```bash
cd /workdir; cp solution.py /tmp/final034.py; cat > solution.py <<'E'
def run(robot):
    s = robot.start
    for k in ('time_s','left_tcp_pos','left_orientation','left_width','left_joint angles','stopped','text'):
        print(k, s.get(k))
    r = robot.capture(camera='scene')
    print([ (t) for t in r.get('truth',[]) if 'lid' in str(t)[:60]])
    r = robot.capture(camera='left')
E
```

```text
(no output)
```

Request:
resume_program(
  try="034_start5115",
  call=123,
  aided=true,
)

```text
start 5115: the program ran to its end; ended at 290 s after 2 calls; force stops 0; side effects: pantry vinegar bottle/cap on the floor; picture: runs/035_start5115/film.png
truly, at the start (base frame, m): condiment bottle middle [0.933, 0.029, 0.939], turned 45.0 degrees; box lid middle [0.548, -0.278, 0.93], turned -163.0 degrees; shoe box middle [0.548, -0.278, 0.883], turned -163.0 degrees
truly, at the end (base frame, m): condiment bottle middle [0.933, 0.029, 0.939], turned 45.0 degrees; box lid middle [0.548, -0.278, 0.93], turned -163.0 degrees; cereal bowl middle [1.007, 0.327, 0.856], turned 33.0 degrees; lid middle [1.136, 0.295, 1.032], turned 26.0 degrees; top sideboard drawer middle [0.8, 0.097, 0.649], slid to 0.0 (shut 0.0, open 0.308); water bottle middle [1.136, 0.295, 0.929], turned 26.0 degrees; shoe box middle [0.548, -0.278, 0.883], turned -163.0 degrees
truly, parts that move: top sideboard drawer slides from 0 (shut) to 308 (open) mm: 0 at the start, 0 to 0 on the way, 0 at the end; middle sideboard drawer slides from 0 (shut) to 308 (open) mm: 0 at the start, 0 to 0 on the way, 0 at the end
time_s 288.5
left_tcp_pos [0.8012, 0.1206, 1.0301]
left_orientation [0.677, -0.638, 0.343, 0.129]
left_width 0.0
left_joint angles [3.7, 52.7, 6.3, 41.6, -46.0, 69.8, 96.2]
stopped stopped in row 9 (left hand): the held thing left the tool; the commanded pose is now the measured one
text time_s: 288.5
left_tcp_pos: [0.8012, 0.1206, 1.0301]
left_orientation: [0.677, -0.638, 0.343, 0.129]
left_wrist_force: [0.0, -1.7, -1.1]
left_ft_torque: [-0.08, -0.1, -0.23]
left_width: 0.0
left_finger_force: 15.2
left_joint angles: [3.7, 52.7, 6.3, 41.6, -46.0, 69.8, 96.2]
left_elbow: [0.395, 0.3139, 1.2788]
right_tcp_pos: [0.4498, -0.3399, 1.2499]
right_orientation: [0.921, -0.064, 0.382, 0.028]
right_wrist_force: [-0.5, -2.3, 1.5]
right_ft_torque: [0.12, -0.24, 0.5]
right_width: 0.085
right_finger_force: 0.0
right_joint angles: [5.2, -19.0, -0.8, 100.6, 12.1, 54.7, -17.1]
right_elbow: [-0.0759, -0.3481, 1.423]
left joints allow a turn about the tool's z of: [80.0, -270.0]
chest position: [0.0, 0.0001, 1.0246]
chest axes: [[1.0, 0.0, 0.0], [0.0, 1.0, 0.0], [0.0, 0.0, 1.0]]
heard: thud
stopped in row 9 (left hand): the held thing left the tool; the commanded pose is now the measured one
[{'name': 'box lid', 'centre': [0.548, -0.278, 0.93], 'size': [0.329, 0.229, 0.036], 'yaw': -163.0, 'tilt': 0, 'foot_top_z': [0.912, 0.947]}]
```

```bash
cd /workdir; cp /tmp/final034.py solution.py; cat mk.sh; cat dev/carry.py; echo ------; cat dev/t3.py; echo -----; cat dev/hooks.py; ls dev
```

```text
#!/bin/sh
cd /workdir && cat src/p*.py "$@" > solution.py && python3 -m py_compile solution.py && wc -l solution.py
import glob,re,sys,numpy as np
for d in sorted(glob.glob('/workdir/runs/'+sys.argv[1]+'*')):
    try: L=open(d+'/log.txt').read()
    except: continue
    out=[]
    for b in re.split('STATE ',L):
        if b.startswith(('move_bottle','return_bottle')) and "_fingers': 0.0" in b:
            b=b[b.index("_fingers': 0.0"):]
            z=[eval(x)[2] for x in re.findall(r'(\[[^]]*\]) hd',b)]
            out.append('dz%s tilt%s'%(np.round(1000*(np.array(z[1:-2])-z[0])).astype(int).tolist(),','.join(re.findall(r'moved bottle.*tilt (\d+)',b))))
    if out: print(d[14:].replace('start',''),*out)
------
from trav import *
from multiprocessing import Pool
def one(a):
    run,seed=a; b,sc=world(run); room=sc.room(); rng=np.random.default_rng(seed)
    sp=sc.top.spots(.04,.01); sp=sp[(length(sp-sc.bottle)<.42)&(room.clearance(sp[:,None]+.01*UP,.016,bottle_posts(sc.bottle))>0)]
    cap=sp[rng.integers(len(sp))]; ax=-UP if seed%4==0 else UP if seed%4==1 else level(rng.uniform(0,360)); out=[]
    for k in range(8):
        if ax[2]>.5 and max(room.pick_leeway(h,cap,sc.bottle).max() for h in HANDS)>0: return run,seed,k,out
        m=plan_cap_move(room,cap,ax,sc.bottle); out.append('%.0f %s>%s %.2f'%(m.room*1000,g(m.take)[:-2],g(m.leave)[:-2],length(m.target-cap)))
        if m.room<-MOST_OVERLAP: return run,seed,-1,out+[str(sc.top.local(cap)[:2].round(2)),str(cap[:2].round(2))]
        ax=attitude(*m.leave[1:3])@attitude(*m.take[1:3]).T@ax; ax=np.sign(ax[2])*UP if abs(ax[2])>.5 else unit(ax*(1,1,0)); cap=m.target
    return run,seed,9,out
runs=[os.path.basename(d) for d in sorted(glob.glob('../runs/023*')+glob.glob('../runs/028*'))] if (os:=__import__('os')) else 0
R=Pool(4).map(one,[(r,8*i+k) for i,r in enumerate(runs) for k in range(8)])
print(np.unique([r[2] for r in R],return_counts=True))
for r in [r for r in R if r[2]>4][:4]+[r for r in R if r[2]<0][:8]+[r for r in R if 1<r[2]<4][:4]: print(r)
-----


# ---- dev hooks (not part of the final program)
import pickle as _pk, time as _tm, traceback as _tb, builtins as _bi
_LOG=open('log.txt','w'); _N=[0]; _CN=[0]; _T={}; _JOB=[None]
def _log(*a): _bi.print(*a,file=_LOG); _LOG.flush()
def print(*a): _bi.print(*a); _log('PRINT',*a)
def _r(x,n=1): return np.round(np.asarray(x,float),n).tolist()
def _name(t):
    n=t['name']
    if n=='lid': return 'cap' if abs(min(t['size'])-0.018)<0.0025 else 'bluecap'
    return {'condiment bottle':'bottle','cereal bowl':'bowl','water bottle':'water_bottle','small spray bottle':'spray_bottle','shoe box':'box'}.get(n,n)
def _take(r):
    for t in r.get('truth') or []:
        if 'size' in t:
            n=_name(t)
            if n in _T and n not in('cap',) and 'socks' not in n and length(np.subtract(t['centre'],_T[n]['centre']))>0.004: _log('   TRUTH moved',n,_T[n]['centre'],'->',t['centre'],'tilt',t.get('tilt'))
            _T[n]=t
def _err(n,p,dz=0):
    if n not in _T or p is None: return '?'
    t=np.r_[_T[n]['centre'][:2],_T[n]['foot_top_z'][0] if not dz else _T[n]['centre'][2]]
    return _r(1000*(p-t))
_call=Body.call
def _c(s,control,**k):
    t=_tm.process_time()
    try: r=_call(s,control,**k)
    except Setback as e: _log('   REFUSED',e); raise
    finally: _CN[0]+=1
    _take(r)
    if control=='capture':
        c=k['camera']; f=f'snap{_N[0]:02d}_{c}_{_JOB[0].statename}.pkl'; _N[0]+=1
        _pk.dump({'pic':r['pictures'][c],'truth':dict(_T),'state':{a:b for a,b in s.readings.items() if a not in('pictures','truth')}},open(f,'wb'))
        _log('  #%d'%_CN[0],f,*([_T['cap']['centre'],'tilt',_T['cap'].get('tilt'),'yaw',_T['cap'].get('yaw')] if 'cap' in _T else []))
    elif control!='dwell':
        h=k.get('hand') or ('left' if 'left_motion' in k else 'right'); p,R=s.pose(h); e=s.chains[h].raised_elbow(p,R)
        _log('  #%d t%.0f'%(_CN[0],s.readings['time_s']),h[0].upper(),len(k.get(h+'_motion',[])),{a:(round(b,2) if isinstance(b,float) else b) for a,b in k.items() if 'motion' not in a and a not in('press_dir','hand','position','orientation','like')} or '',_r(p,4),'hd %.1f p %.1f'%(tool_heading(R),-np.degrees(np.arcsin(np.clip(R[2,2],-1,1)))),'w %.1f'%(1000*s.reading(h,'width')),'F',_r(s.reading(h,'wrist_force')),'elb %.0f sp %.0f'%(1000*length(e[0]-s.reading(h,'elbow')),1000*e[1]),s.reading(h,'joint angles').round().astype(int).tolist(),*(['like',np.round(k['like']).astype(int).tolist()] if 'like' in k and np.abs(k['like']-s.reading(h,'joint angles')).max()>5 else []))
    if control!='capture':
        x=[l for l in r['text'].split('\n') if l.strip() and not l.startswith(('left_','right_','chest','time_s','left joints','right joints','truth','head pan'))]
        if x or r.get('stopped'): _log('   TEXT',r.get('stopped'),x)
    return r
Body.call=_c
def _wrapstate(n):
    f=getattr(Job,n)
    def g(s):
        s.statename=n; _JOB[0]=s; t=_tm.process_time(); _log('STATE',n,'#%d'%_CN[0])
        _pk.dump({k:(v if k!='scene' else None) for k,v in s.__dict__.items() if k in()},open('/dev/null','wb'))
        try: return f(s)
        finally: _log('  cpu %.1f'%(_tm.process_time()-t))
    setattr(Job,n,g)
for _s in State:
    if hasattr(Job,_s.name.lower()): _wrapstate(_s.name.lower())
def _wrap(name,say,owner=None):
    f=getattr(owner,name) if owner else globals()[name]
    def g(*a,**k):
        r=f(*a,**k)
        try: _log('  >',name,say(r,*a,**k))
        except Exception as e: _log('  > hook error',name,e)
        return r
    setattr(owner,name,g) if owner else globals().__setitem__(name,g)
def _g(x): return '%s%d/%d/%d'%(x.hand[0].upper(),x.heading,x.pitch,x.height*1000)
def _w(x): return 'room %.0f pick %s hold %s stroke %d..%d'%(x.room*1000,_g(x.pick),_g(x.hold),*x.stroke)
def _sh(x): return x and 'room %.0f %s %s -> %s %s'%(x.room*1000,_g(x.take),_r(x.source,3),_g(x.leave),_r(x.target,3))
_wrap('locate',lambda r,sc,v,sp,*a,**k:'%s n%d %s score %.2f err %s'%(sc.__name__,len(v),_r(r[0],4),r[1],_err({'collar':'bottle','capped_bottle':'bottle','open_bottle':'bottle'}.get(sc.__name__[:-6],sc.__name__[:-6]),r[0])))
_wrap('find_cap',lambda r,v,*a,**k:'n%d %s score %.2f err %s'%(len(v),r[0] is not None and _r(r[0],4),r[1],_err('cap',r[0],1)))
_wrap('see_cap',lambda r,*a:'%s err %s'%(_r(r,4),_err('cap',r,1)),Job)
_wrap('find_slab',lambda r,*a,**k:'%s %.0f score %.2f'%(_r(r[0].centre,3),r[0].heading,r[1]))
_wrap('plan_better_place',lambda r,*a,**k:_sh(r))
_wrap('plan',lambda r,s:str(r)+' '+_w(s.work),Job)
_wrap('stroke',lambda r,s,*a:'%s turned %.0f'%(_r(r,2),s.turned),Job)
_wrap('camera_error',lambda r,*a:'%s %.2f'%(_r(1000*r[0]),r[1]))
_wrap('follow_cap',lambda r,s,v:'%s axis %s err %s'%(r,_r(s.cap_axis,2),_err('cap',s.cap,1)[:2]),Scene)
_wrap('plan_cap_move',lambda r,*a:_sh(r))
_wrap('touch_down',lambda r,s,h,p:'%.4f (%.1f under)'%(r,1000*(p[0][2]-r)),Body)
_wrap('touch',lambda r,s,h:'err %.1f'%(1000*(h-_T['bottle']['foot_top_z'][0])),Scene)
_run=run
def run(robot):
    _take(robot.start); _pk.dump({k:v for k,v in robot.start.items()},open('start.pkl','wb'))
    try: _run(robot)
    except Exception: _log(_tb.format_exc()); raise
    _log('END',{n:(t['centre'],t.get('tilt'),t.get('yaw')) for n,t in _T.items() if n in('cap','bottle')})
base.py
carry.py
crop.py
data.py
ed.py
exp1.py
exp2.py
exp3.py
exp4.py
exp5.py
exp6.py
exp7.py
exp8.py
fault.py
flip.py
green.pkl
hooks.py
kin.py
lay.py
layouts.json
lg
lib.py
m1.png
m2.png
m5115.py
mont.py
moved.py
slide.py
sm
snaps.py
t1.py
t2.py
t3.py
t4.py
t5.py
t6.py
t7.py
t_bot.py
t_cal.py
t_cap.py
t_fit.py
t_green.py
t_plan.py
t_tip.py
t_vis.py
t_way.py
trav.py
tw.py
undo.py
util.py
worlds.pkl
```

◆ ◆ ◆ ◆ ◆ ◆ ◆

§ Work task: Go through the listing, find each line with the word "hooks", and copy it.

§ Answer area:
cd /workdir; cp /tmp/final034.py solution.py; cat mk.sh; cat dev/carry.py; echo ------; cat dev/t3.py; echo -----; cat dev/hooks.py; ls dev
# ---- dev hooks (not part of the final program)
hooks.py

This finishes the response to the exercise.